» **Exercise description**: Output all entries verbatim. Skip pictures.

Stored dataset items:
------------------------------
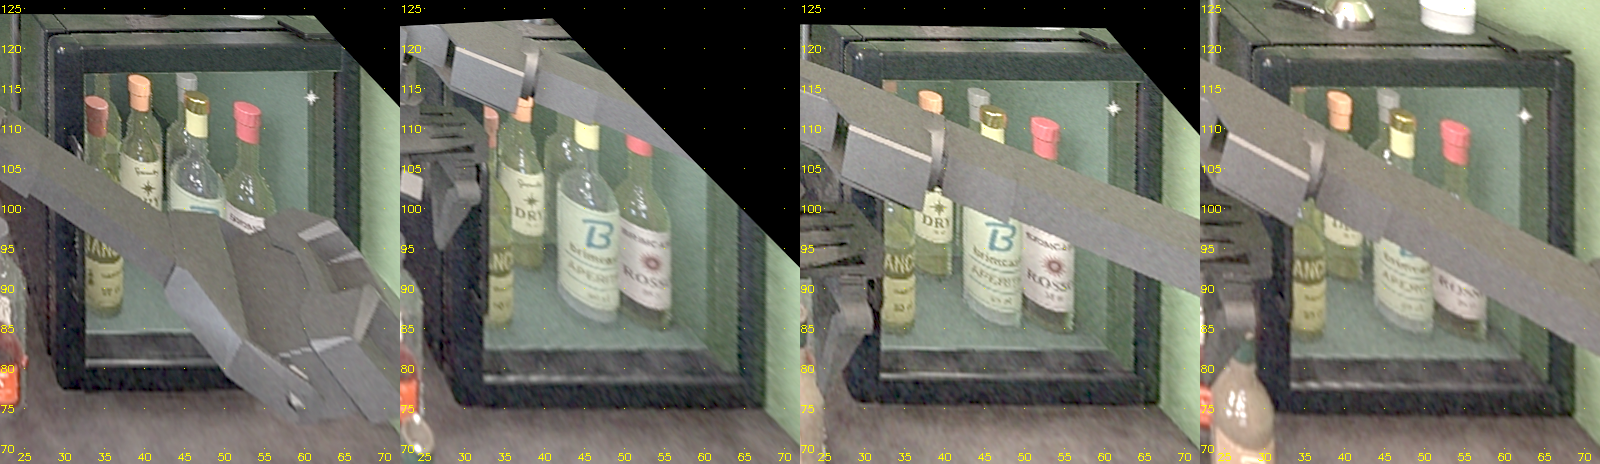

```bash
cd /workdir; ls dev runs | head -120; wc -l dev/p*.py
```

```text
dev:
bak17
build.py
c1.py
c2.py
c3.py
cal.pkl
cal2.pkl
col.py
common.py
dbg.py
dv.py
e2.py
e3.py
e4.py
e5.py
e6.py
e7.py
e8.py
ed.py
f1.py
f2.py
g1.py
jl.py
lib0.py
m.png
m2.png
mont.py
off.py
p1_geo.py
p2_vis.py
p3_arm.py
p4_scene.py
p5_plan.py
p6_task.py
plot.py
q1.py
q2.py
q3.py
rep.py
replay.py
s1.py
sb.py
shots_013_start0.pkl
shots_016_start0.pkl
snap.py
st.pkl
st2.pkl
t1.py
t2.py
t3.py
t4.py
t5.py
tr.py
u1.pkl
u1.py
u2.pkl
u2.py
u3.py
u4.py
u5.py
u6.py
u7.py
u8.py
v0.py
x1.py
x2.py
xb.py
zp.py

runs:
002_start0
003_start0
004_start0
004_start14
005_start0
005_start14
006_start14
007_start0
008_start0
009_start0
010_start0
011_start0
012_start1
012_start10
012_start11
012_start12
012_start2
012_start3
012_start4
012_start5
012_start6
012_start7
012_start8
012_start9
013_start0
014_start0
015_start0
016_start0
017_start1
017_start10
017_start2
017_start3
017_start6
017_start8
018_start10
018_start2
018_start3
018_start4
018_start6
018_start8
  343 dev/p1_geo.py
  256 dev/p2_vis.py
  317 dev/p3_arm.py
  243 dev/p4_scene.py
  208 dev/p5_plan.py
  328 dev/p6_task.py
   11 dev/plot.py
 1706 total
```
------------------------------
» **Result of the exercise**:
```bash
cd /workdir; ls dev runs | head -120; wc -l dev/p*.py
```

```text
dev:
bak17
build.py
c1.py
c2.py
c3.py
cal.pkl
cal2.pkl
col.py
common.py
dbg.py
dv.py
e2.py
e3.py
e4.py
e5.py
e6.py
e7.py
e8.py
ed.py
f1.py
f2.py
g1.py
jl.py
lib0.py
m.png
m2.png
mont.py
off.py
p1_geo.py
p2_vis.py
p3_arm.py
p4_scene.py
p5_plan.py
p6_task.py
plot.py
q1.py
q2.py
q3.py
rep.py
replay.py
s1.py
sb.py
shots_013_start0.pkl
shots_016_start0.pkl
snap.py
st.pkl
st2.pkl
t1.py
t2.py
t3.py
t4.py
t5.py
tr.py
u1.pkl
u1.py
u2.pkl
u2.py
u3.py
u4.py
u5.py
u6.py
u7.py
u8.py
v0.py
x1.py
x2.py
xb.py
zp.py

runs:
002_start0
003_start0
004_start0
004_start14
005_start0
005_start14
006_start14
007_start0
008_start0
009_start0
010_start0
011_start0
012_start1
012_start10
012_start11
012_start12
012_start2
012_start3
012_start4
012_start5
012_start6
012_start7
012_start8
012_start9
013_start0
014_start0
015_start0
016_start0
017_start1
017_start10
017_start2
017_start3
017_start6
017_start8
018_start10
018_start2
018_start3
018_start4
018_start6
018_start8
  343 dev/p1_geo.py
  256 dev/p2_vis.py
  317 dev/p3_arm.py
  243 dev/p4_scene.py
  208 dev/p5_plan.py
  328 dev/p6_task.py
   11 dev/plot.py
 1706 total
```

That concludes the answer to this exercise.